Mubadalah.id – Di antara pertanyaan dasar yang penting dikemukakan berkaitan dengan upaya kita merekonstruksi wacana menyusui dalam fikih adalah apakah menyusui itu hak anak ataukah hak ibu? Kewajiban ayah ataukah kewajiban ibu?
Lalu, siapakah yang harus bertanggung jawab terhadap jalannya proses penyusuan sehingga baik anak (al-radi’) maupun ibu (al-murdi’ah) terjamin hak penyusuannya?
Dalam literatur fikih, jawaban atas pertanyaan di atas sangat beragam. Sebagaimana watak dasar fikih yang tak pernah tunggal, dalam kasus ini pun fikih menyediakan berbagai jawaban dan argumentasi yang lengkap.
Ada yang mengatakan sebagai kewajiban ibu, ada yang mengatakan sebagai hak anak, dan ada juga yang menyatakan hak ibu. Semua pendapat memiliki argumentasinya sendiri.
Ahmad Mushthafa al-Maraghiy menjelaskan dalam kitab tafsirnya, para ahli hukum Islam (Islamic jurists) bersepakat bahwa menyusui dalam pandangan agama hukumnya wajib bagi seorang ibu kandung. Kelak sang ibu dimintai pertanggunganjawab (al-mas’uliyyah) di hadapan Allah atas kehidupan anaknya.
Selain itu, Wahbah al-Zuhaily menjelaskan, kewajiban ini terkena baik bagi ibu yang masih menjadi istri dari bapak anak yang ia susui (al-radhi’).

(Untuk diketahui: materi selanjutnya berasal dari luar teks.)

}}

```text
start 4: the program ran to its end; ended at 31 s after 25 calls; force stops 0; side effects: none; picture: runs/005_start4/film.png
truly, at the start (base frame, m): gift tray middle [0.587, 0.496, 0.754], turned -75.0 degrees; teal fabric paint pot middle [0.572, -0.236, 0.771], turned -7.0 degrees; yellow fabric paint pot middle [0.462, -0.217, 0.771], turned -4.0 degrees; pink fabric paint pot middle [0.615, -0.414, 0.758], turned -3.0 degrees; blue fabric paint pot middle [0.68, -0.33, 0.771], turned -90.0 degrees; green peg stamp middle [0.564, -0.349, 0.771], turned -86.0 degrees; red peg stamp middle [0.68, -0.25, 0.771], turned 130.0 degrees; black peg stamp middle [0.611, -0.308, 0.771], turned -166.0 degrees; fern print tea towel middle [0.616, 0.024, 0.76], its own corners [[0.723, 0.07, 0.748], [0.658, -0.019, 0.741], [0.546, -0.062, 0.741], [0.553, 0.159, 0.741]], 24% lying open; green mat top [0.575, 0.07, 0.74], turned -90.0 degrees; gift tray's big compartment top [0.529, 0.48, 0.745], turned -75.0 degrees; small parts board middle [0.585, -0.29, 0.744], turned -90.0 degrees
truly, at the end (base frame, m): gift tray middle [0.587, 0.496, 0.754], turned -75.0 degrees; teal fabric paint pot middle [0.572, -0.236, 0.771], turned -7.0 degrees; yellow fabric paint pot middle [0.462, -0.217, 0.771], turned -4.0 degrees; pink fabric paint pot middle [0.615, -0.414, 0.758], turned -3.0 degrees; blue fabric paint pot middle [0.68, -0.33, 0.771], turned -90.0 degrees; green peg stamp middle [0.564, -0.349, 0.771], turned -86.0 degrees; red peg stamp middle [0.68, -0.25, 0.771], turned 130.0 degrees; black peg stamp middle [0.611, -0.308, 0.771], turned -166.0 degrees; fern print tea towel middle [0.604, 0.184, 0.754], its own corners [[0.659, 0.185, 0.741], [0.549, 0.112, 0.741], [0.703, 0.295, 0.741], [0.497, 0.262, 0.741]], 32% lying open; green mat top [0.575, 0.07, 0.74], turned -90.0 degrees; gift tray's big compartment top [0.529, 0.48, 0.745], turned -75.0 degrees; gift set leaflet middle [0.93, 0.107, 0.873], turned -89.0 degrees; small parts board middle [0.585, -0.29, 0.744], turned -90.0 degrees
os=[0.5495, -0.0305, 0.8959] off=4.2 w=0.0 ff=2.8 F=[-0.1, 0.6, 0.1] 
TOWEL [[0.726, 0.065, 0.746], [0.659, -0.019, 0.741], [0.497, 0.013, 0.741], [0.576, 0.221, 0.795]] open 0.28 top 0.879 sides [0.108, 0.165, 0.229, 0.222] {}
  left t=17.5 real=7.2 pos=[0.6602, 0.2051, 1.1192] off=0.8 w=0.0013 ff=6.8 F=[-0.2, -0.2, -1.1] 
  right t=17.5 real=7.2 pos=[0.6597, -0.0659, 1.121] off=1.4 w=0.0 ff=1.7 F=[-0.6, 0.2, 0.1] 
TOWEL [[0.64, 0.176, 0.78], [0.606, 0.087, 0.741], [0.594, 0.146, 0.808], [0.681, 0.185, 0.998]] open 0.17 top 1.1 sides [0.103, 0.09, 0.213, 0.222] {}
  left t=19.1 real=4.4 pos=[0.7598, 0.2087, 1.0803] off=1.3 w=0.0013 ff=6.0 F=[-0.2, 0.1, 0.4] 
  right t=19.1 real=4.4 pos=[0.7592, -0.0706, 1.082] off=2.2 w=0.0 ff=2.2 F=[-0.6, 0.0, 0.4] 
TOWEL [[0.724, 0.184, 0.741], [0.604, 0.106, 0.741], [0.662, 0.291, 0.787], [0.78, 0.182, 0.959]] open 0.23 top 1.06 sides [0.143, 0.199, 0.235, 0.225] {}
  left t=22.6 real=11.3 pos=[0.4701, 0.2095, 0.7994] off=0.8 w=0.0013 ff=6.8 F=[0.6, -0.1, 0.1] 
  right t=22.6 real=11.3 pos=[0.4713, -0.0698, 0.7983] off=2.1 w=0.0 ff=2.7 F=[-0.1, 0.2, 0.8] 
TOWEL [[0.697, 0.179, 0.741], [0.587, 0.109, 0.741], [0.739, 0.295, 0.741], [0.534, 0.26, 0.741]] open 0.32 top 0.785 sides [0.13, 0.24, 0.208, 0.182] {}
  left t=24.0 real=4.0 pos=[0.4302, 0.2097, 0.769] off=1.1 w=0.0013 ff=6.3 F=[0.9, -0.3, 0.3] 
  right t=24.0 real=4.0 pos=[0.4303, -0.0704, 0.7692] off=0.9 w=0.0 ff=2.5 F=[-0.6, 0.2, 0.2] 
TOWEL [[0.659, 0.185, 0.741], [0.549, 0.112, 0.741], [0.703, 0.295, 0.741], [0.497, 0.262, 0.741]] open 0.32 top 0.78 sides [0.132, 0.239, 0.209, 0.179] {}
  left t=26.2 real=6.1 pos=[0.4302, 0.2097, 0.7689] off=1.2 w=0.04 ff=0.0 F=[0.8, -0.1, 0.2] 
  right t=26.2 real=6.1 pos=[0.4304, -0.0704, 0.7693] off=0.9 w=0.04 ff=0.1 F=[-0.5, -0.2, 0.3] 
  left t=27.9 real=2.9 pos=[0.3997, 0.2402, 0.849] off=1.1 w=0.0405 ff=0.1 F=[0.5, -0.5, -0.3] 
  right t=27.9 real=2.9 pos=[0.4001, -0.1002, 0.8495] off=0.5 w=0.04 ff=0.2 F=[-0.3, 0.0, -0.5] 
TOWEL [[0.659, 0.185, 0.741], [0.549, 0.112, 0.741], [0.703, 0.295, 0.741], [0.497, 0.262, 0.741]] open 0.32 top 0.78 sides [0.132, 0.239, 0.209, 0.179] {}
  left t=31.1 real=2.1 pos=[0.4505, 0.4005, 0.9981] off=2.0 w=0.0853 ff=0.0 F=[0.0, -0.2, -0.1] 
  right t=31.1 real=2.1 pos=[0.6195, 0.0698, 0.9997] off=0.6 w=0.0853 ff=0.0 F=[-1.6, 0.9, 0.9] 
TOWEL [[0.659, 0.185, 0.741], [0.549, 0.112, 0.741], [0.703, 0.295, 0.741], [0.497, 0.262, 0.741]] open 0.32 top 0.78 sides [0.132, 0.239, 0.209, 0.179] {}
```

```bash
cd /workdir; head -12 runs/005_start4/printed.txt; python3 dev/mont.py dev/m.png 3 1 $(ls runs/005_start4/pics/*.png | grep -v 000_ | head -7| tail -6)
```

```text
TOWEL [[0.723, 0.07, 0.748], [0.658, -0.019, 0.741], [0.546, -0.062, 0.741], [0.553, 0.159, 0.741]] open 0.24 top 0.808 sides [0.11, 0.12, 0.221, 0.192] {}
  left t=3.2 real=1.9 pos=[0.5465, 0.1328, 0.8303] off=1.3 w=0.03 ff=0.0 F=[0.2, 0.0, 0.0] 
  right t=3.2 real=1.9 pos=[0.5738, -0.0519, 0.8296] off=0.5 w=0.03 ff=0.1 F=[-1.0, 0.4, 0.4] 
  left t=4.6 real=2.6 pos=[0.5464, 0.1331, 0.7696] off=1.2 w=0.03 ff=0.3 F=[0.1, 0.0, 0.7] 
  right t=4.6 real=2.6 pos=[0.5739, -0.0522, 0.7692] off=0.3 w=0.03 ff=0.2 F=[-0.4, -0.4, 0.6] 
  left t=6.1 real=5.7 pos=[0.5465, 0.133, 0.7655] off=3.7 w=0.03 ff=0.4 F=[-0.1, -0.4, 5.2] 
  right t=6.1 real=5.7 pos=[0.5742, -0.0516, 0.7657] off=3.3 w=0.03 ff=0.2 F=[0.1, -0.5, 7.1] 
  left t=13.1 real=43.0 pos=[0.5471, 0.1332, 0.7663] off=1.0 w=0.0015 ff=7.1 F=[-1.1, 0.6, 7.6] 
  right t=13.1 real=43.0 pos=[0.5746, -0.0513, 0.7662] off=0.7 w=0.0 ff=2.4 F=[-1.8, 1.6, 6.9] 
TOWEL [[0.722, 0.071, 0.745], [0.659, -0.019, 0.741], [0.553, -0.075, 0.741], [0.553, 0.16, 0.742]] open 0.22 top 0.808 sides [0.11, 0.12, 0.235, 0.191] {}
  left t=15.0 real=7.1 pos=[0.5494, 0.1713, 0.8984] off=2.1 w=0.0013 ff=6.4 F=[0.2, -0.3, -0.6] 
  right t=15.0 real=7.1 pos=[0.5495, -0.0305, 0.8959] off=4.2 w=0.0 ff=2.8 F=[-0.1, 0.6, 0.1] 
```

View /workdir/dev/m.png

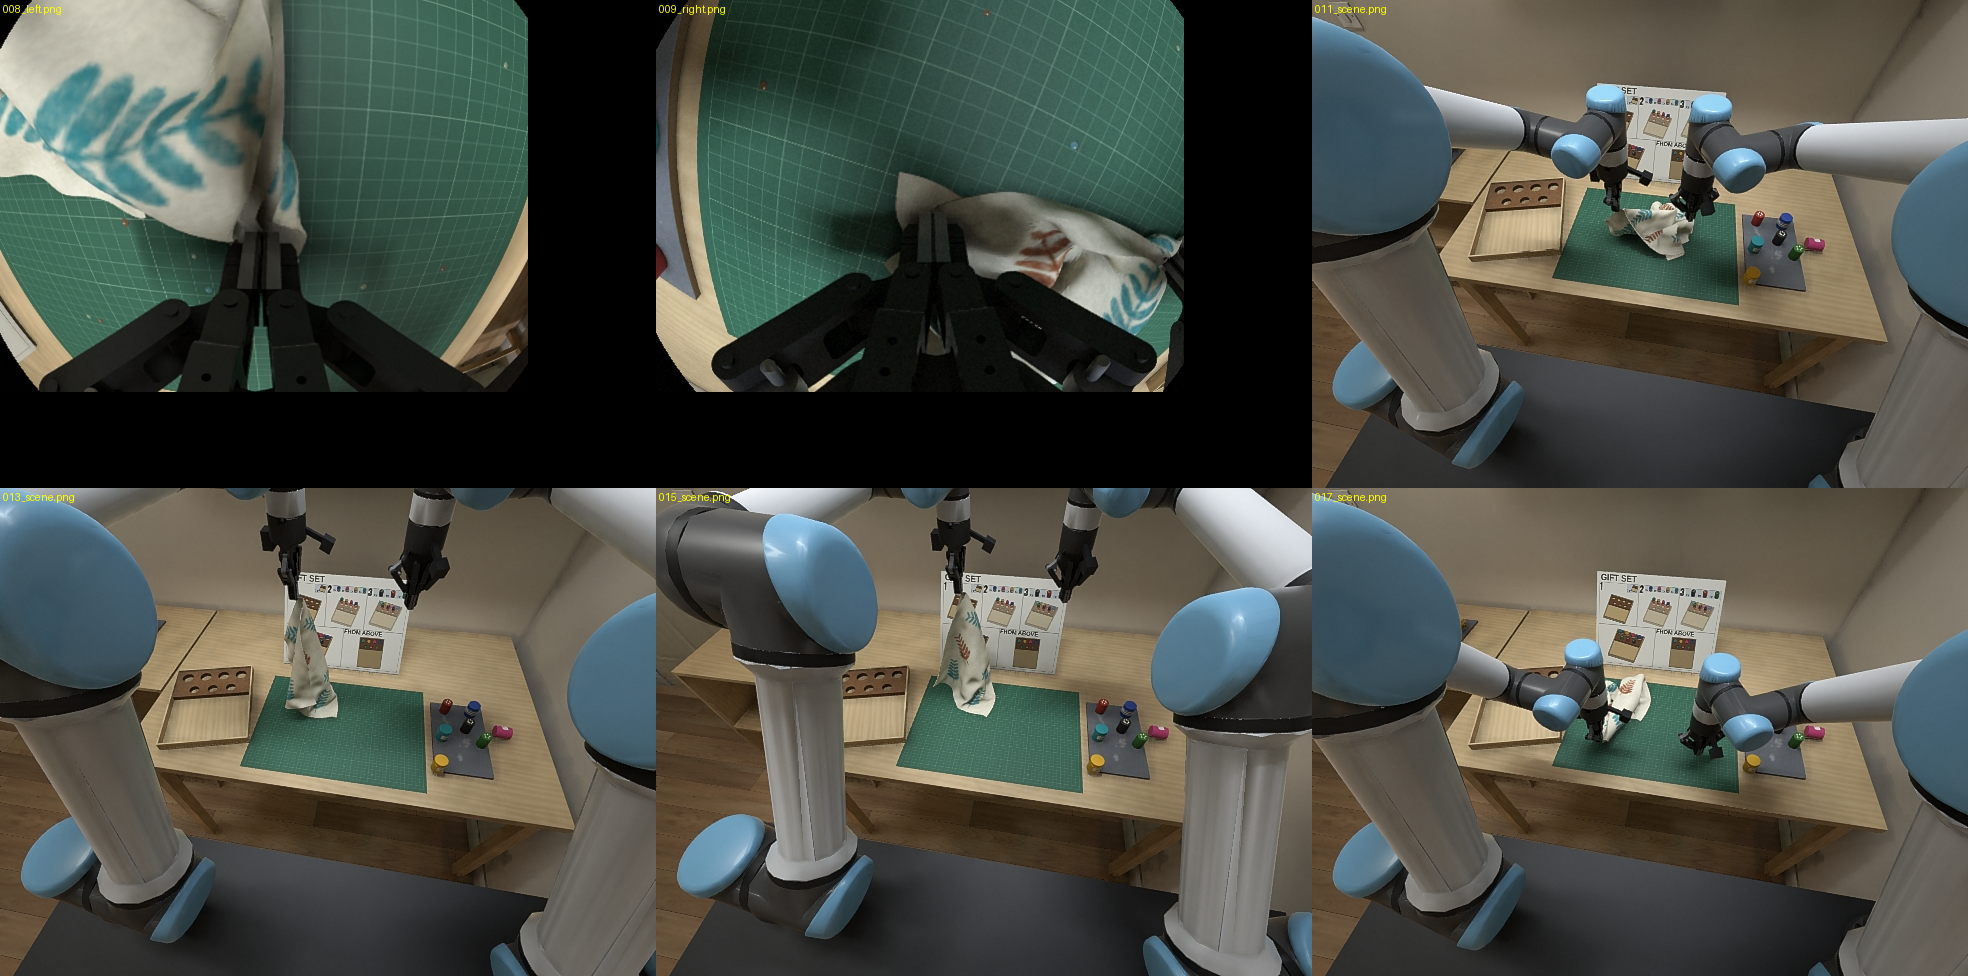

Maupun istri yang sudah talak (al-muthallaqah) dalam masa ‘iddah.
Ibnu Abi Hatim dan Sa’id Ibn Zubair ketika membicarakan surat al-Baqarah (2) ayat 233 juga mengatakan hal yang sama. Bahwa laki-laki yang menceraikan istrinya dan memiliki seorang anak. Maka ibu anak itulah yang lebih berhak untuk menyusukan anaknya.
Demikian juga Waliyullah al-Dihlawy, dengan pertimbangan menyatakan bahwa ibu adalah orang yang memiliki otoritas untuk memelihara bayi dan lebih menyayangi anak.
Dari sejumlah pendapat di atas, dapat dikatakan bahwa “menyusui” dianggap sebagai kewajiban agama yang harus dipenuhi oleh setiap perempuan (ibu kandung). []
Sumber: Buku Tubuh, Seksualitas dan Kedaulatan Perempuan karya Abdul Moqsith Ghozali dkk.